Hey Hugging Face community! I’m new here, diving into Python and AI through Hugging Face’s awesome tools, and I’m excited to share a project idea I’m working on. As a road trip enthusiast, I want to build a simple fuel trip planner that uses a Hugging Face transformer model to parse natural language inputs (e.g., “I’m driving 500 km at 12 km/liter”) and output fuel cost estimates. I got inspired by a clean fuel calculator I found at kalkulatorpaliwa.com.pl, which handles inputs so smoothly, and I’d love to replicate that vibe with NLP.
Here’s a basic script using transformers
to extract trip details:
from transformers import pipeline
import re
def parse_trip_details(text):
nlp = pipeline("ner", model="dslim/bert-base-NER")
entities = nlp(text)
distance = None
efficiency = None
for entity in entities:
if "km" in entity["word"].lower():
distance = float(re.search(r"\d+", entity["word"]).group())
if "km/liter" in entity["word"].lower():
efficiency = float(re.search(r"\d+", entity["word"]).group())
if distance and efficiency:
fuel_needed = distance / efficiency
return {"distance": distance, "efficiency": efficiency, "fuel_needed": fuel_needed}
return {"error": "Couldn’t parse trip details"}
# Example
text = "I’m driving 500 km at 12 km/liter"

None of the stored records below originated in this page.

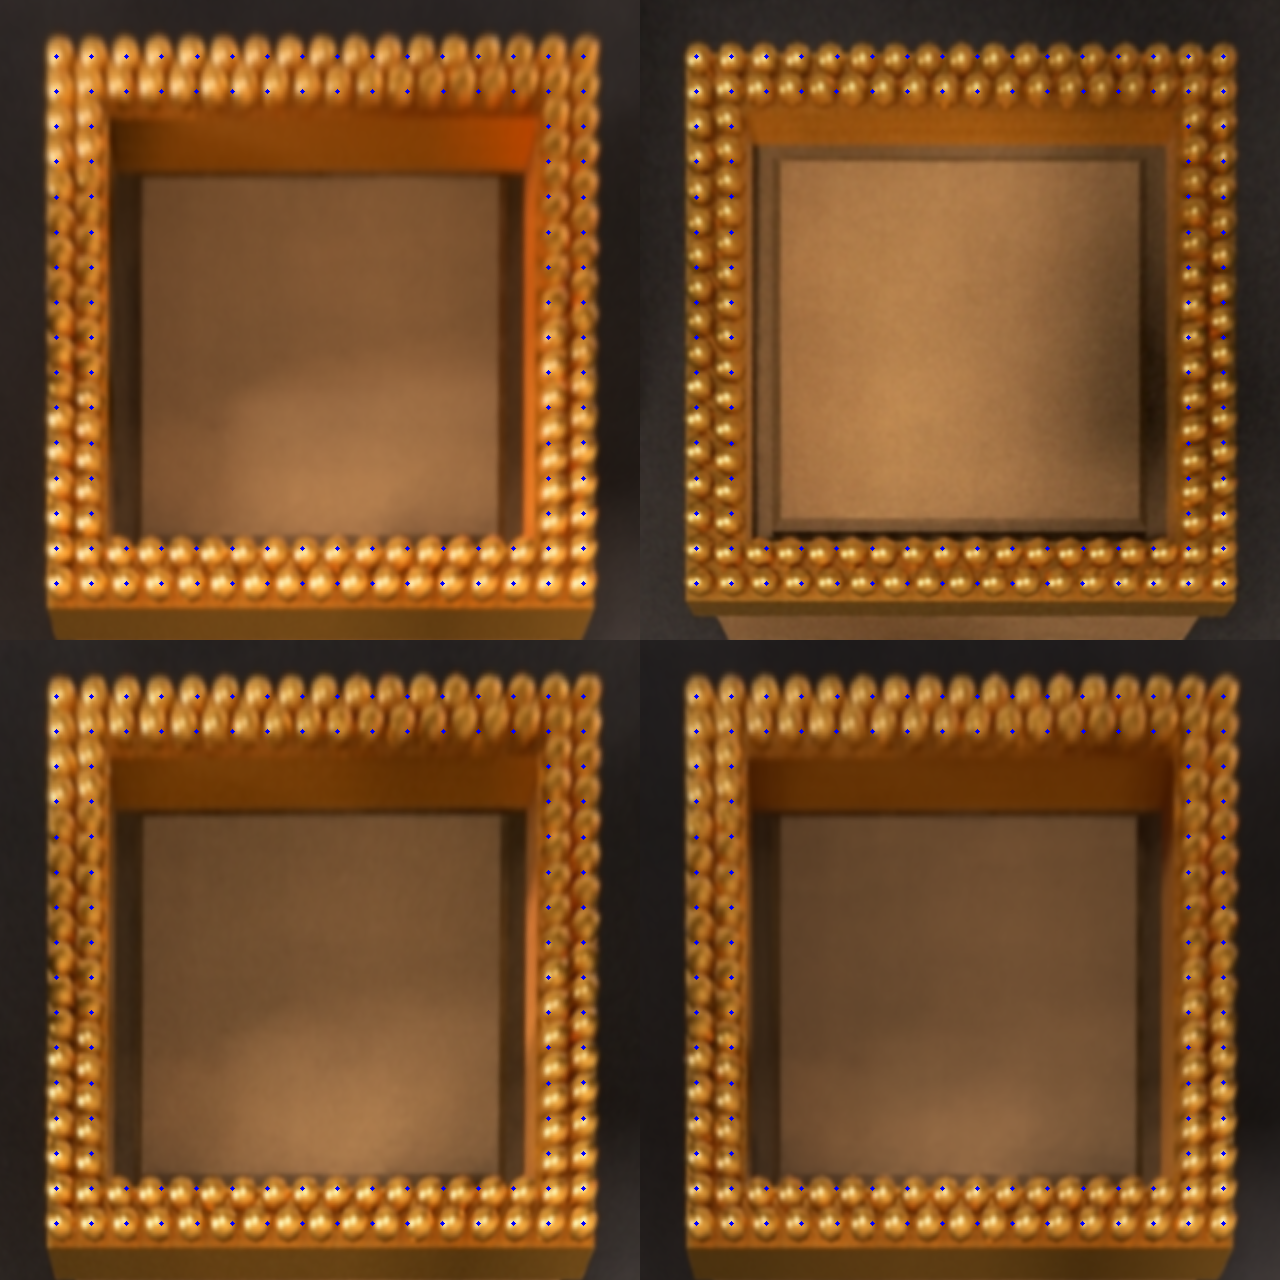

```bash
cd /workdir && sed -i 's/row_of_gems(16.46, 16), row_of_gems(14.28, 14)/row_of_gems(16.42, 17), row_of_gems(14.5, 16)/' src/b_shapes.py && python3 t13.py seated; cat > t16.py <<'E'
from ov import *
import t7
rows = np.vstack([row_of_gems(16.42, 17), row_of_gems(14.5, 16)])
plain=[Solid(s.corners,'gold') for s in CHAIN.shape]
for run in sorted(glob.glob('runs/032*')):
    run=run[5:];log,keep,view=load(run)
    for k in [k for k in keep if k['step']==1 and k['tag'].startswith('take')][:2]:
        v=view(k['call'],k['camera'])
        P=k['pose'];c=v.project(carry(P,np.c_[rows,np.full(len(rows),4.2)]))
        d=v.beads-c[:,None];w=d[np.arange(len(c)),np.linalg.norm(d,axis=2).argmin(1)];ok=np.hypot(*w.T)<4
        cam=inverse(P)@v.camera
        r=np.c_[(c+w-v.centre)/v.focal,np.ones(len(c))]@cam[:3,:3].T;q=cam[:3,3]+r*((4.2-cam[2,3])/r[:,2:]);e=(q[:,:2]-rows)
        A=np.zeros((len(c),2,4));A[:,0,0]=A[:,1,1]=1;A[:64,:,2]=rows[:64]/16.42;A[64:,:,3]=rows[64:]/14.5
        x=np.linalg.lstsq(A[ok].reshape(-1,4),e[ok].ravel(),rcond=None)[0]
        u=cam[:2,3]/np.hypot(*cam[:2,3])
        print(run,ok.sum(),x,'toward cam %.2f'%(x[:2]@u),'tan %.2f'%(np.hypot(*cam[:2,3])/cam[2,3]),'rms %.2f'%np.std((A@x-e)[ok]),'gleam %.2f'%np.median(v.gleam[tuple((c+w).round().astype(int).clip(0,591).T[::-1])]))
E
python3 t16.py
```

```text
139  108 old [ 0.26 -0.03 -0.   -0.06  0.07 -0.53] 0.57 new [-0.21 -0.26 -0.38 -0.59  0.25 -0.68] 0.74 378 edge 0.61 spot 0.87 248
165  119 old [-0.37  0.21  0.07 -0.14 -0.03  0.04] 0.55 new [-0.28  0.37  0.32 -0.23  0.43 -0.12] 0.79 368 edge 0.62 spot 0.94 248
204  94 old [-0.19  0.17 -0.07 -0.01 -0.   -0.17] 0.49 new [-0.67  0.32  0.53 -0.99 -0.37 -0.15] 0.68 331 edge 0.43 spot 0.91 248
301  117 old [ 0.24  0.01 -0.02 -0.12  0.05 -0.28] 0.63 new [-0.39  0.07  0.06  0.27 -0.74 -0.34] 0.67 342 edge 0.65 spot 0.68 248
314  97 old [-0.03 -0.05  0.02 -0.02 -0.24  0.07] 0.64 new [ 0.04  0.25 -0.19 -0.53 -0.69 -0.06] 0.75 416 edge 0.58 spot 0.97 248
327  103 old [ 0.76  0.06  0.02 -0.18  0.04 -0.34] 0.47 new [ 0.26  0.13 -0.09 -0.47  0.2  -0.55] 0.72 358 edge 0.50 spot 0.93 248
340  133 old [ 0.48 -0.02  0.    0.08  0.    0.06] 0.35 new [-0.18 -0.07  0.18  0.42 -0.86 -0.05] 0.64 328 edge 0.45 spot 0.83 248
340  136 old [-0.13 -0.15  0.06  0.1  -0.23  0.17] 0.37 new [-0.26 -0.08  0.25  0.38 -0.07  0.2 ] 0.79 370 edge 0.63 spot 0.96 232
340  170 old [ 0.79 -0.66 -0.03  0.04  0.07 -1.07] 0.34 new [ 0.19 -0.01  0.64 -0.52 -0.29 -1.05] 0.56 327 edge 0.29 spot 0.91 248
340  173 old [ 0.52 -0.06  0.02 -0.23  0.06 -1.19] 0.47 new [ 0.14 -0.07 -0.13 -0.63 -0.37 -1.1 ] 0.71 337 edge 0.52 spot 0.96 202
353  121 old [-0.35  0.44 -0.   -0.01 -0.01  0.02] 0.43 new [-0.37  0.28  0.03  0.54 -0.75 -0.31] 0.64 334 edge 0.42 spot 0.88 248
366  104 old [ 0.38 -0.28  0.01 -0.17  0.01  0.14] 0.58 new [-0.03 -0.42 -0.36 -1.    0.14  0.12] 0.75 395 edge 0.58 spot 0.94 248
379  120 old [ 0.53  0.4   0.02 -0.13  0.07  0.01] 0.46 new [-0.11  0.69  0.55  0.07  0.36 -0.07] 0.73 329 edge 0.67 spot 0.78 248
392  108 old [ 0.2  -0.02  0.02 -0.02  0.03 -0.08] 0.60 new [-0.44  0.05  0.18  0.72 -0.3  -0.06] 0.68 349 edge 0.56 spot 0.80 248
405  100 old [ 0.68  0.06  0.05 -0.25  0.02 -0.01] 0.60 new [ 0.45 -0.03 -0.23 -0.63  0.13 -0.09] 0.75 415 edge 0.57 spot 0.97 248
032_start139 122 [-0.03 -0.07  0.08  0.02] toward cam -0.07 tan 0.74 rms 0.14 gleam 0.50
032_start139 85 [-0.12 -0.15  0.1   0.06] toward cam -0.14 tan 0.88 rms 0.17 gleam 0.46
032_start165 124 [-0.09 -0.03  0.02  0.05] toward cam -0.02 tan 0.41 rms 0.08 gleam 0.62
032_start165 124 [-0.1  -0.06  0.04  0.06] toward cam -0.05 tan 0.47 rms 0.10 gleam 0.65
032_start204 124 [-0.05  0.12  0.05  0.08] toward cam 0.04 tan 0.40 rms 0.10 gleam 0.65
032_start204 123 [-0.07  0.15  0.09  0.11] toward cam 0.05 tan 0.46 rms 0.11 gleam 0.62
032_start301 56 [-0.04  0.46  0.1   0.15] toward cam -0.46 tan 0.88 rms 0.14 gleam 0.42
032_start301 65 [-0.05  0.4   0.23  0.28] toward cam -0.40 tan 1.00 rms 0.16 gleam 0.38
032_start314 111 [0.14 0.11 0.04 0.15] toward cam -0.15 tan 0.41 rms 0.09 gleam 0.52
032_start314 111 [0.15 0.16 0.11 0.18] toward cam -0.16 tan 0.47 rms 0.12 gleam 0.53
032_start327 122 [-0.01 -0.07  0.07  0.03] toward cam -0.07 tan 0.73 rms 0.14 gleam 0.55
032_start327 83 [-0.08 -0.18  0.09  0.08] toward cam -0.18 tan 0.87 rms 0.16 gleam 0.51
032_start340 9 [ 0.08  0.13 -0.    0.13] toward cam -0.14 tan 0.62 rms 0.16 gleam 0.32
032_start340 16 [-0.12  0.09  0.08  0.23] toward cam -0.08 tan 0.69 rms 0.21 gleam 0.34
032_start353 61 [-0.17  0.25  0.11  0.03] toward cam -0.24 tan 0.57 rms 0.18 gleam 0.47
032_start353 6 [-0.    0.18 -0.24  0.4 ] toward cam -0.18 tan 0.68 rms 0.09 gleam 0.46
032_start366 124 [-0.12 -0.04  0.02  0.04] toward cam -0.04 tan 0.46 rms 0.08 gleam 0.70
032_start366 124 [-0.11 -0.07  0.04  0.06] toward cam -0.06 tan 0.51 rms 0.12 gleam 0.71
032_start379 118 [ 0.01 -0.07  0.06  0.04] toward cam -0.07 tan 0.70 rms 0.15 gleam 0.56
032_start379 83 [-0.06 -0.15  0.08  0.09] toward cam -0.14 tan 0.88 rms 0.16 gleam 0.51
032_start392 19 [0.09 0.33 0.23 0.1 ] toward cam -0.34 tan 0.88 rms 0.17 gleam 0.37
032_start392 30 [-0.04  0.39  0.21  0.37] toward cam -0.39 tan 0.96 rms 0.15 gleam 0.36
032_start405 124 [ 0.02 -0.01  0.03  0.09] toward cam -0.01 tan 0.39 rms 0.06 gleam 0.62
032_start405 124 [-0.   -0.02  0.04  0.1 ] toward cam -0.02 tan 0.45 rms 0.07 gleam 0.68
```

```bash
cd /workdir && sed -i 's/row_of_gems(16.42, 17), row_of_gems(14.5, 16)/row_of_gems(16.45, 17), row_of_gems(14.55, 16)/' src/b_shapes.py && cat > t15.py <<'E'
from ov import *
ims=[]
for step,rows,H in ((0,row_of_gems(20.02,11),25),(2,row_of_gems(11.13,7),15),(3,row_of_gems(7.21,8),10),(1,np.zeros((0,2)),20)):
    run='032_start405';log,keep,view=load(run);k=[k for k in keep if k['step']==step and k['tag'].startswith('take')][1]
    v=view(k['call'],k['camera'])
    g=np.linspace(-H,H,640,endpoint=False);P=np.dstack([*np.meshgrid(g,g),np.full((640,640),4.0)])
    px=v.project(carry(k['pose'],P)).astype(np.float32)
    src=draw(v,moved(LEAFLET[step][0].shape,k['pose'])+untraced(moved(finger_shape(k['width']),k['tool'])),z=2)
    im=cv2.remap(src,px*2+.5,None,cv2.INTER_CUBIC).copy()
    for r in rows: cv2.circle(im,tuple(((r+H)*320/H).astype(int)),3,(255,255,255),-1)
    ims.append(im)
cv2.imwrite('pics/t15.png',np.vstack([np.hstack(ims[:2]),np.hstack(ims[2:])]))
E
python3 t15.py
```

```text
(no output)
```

result = parse_trip_details(text)
print(result) # Outputs: {'distance': 500.0, 'efficiency': 12.0, 'fuel_needed': 41.666666666666664}
I’m aiming to add a fuel price input and calculate costs, maybe even suggest optimal routes. As a beginner, I’m struggling with a few things:
- Is
dslim/bert-base-NER
a good choice for extracting numbers and units, or is there a better model for this? - How can I improve the regex to handle varied inputs (e.g., “300 kilometers, 10 km per liter”)?
- Any tips for integrating this with a simple CLI or web interface?
I’d love to make it as user-friendly as kalkulatorpaliwa.com.pl. Any advice on model selection, text parsing, or cool features to add? Thanks for helping a newbie out!